Hot Cross Buns: Another Reason to Live in Oz

So I was at my local shops today and was reminded that I wanted to give a few words in praise of these.

If you're one of my American readers (Doesn't saying this give the impression that I have a vast, international audience? May we pretend it is so?), you may have never had a hot cross bun. May I take this opportunity to extend my most heartfelt sympathies? Okay, go back to your Twinkies now. Others of you who live in Commonwealth countries are well familiar with these. However, they're relatively new to me and a real treat at Easter time!

Our first Easter here, I noticed hot cross buns for sale everywhere in the shops. I vaguely remembered some antiquated British nursery rhyme about them, but there my knowledge ended. Hot cross buns are yummy, soft sweetened buns, usually with currants in them. Traditionally, I think they were eaten on Good Friday, and like most medieval traditions, meant to ward off evil spirits or somethin'. Whatevs--all I know is that they are gooood.

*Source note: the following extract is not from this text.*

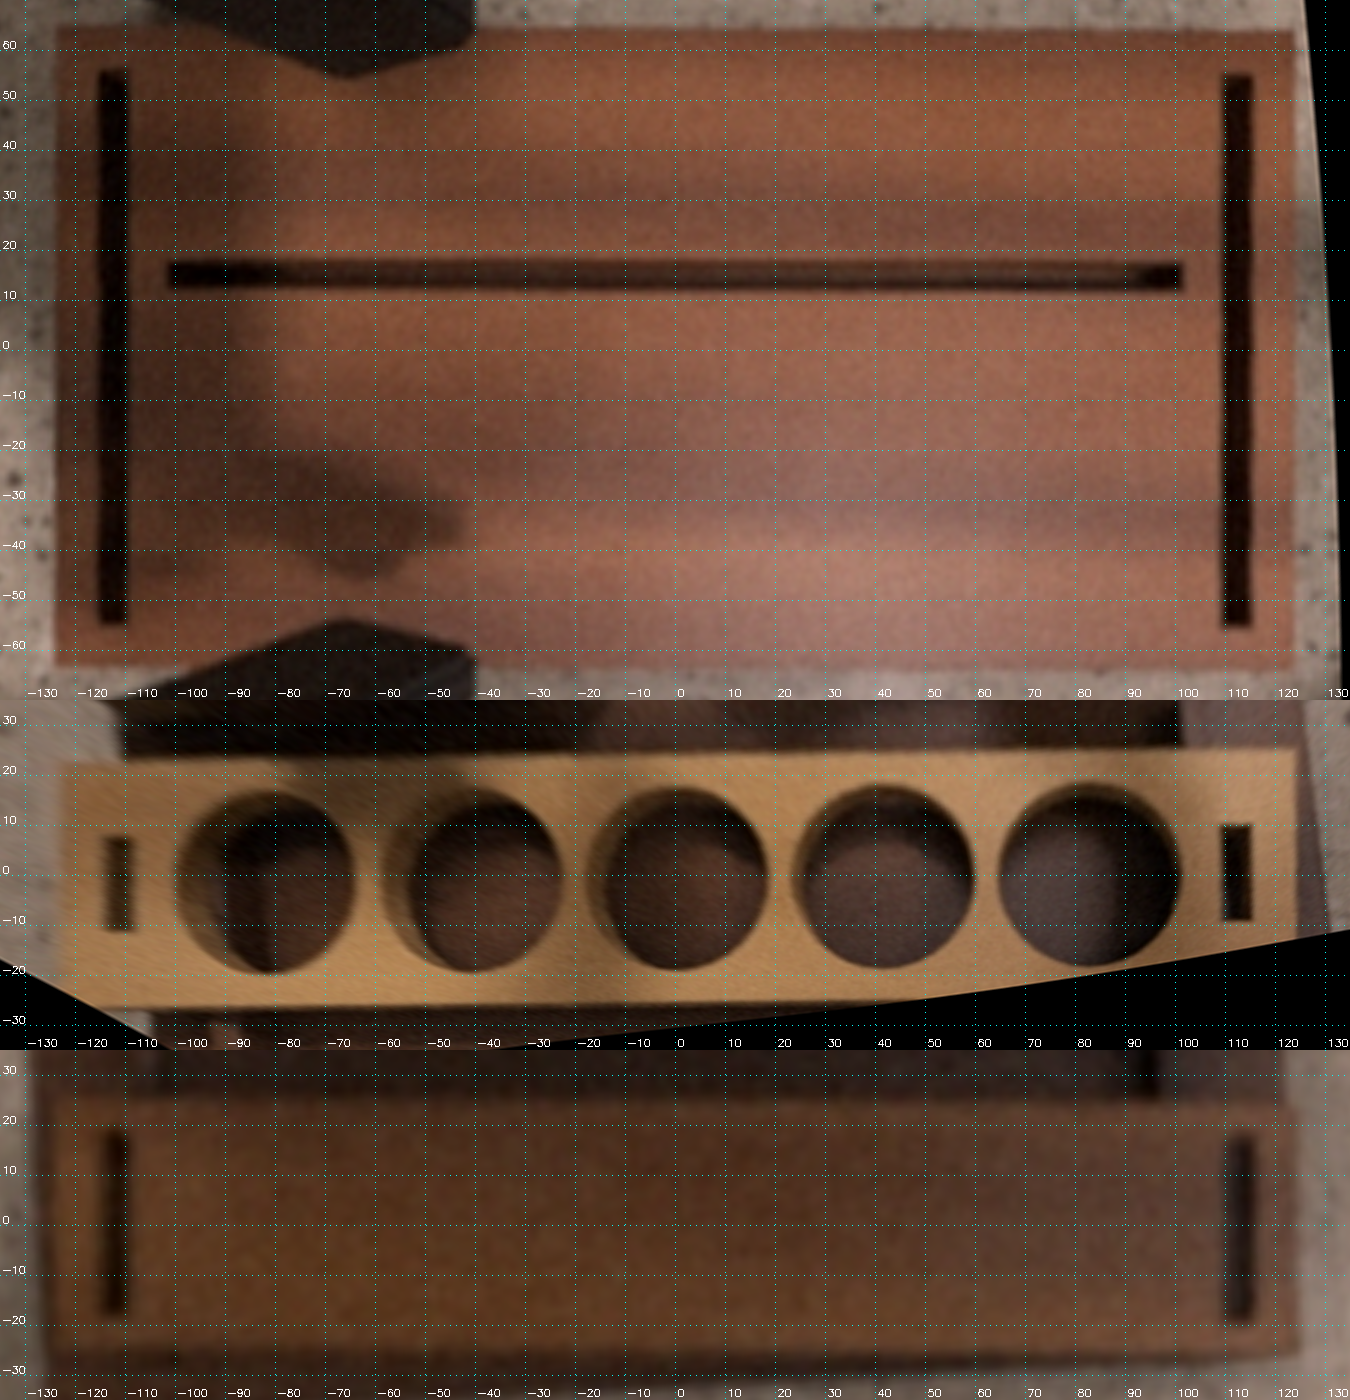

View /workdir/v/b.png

Maybe some of you can educate me as to how they're meant to be eaten. I like to heat them up and add a little butter. After all, I am Southern, which is another way of saying, "If you can't deep fry it, slather it with butter." Sometimes I add honey, too. Gasp, say the purists! However, I am a firm believer that most things are made better with a generous portion of butter or honey.

So, there you have it--Hot Cross Buns at Easter. De-lish. One more reason life in Australia is pretty darn good.

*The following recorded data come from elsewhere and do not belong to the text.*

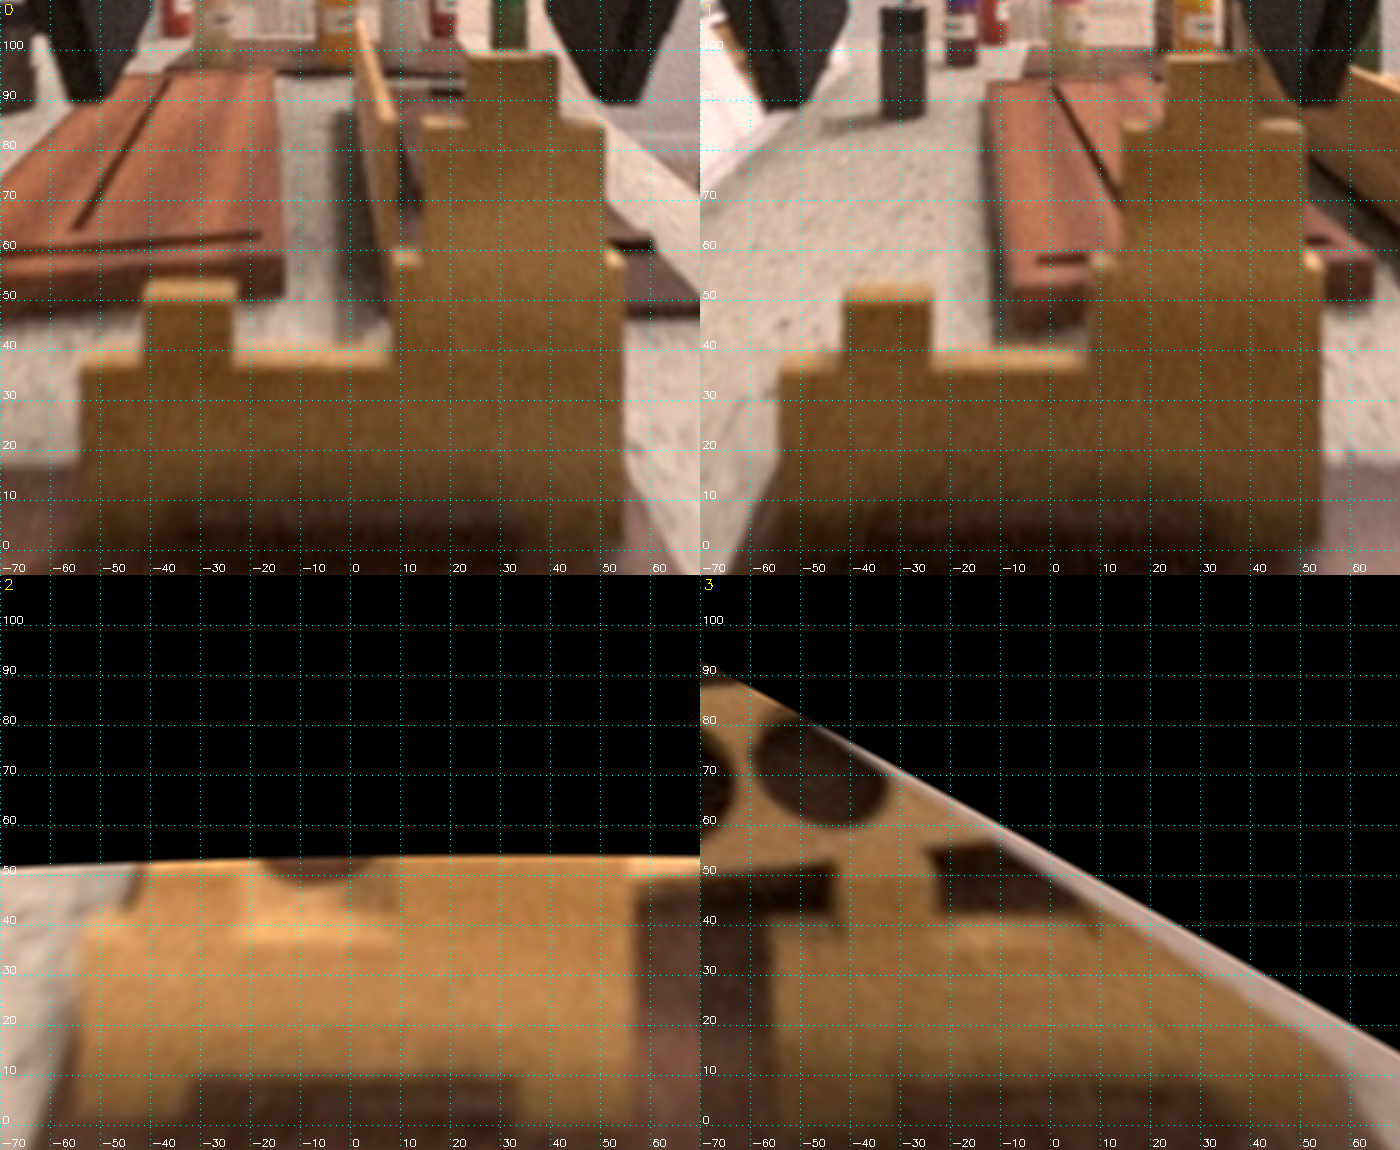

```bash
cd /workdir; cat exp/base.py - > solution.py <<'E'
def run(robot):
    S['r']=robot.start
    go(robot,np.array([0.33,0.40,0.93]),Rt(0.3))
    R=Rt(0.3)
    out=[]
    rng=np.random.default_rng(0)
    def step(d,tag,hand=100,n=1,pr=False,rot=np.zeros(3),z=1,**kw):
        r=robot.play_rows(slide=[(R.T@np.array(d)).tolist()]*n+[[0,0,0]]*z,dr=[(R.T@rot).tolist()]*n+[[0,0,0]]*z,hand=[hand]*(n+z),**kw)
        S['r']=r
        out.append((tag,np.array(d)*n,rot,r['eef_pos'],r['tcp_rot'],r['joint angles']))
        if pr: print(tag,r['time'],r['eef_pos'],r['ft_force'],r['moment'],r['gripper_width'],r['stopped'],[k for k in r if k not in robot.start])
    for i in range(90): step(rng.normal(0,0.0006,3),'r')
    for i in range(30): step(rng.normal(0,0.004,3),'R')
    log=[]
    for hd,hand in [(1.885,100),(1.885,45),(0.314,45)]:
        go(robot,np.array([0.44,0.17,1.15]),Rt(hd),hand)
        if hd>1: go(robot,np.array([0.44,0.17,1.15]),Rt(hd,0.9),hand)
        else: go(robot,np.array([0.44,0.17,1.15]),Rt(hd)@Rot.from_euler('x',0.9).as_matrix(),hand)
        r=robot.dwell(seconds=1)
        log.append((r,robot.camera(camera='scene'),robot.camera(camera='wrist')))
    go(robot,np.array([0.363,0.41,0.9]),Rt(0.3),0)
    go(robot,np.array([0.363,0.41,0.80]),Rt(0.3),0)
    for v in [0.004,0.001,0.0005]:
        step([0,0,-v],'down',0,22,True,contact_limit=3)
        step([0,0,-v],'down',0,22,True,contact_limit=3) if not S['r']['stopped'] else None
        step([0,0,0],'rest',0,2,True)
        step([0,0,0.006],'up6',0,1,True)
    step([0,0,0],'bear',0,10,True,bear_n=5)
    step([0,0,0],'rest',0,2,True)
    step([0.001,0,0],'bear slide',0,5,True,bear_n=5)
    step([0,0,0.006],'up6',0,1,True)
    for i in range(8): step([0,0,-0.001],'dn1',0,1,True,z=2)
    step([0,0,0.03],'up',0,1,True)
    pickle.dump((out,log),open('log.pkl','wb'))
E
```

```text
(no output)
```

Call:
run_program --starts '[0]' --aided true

Now, if I were like one of them fancy mommy bloggers, I'd include my own special recipe, perhaps with a photo of me lovingly instructing Ava and Nate as we make our own special batch. I can almost see the dusting of flour across their cheeks. Lovely.

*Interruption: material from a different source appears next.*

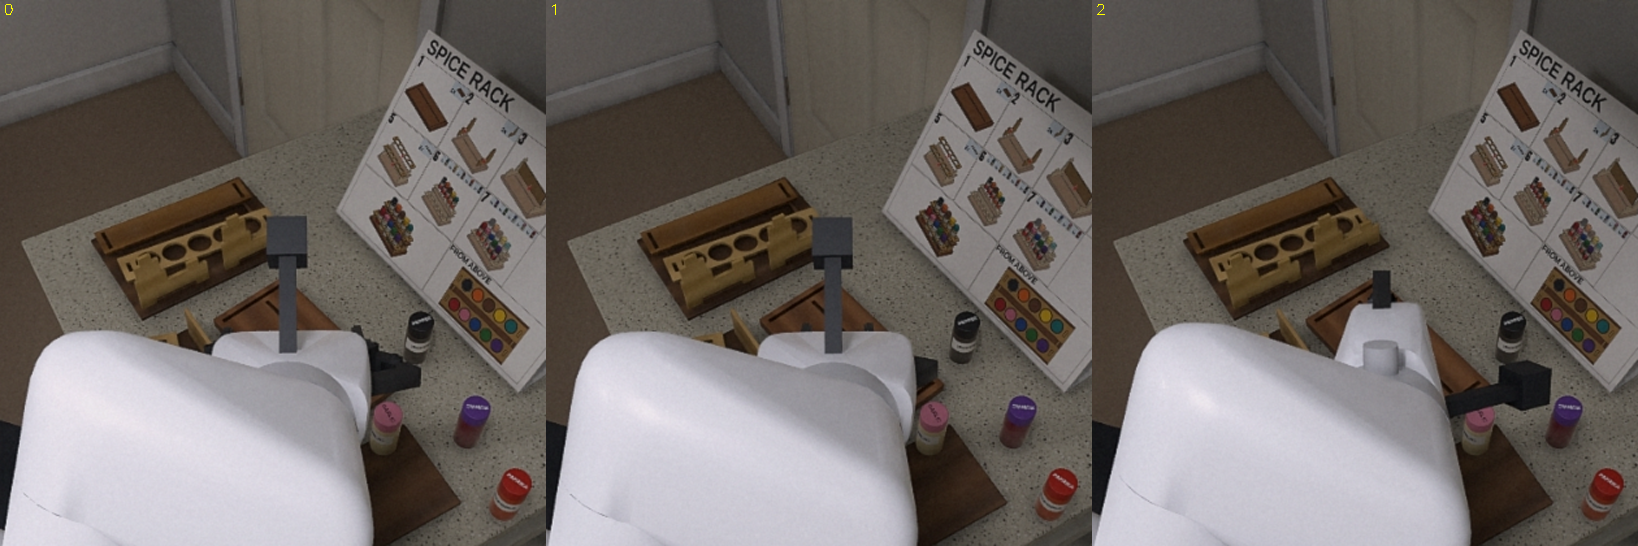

Ha! I think you know me better than that by now. What's more likely in my 32 weeks preggo state, is that I will take my store bought hot cross buns and add a heaping scoop of cookies 'n cream ice cream on top. I am Southern, after all, which is another way of saying, "If there is a conceivable way of adding sugar or fat to this snack, I will find it."


  1. From one cell of your International Readership: Hilarious post! And no, I've never had the pleasure... but in my imagination, I'm totally thinking Irish soda bread ('coz of the currants probably), but sweeter and softer, and with icing on top. Oh, be still my southern heart!

  2. I'm laughing so hard at the idea of you and Ava and Nate baking.

    Remember when he hid in your pantry for 20 minutes and ate all the semi-sweet baking chocolate?

  3. I've never eaten hot cross buns, but I can play it on the piano. (And that's about *all* I can play on the piano.) That picture looks so yummy...

    I'd be very interested to hear the story about Nate's chocolate-eating escapade. A kid after my own heart.

  4. I am certainly part of your International Readership and like to think of myself as vast. Oh? That's not what you meant?

    Anyway - hot cross buns (in my humble opinion) should be toasted and slathered in butter. Yum yum. I hope you're sending some to Becky so she know's what she's missing - poor girl!

  5. fraught--i do think they would translate well to the South, but I think Americans would sweeten them up more.

    Becky, it's so funny that you mentioned Nate hiding in the pantry, just as i sat down to the computer i had to shoo him out of there. He LOVES hiding in the pantry.

    And Cassie--he is one cheeky dude. It was actually a BIG box of candy sprinkles he got into that time. He ate a good bit of them, then sprinkled the rest all over the floor. I was finding sprinkles between the floor tiles for months. For someone with my delicate housekeeping sensibilities, this was indeed a trial. ;)

    bsouth! I was hoping you'd comment--I knew you could guide us. :) Thanks!

  6. What!!! you didn't have hot cross buns in the US of A!!! Thanks for educating my ignorance:)
    In the subcontinent where I grew up we only had hot cross buns on Good Friday - the bakers only sold them the week before Easter. I grew up thinking it was part of the "fast" we were supposed to do on Good Friday and that them being more "plain food" it counted as a "fast" of more exotic Indian food!
    But now in Oz, I see them on the shelves right after New Year! There's something wrong here....hmmm. Not that I complain too much because I loooove them and as bsouth said, yes, toasted "under the grill" is best with a bit of butter although I do just eat it untoasted with butter and sometimes dunked in tea...oh I'm giving away too much knowledge of my bad habits to your world wide audience:)
    Enjoy them!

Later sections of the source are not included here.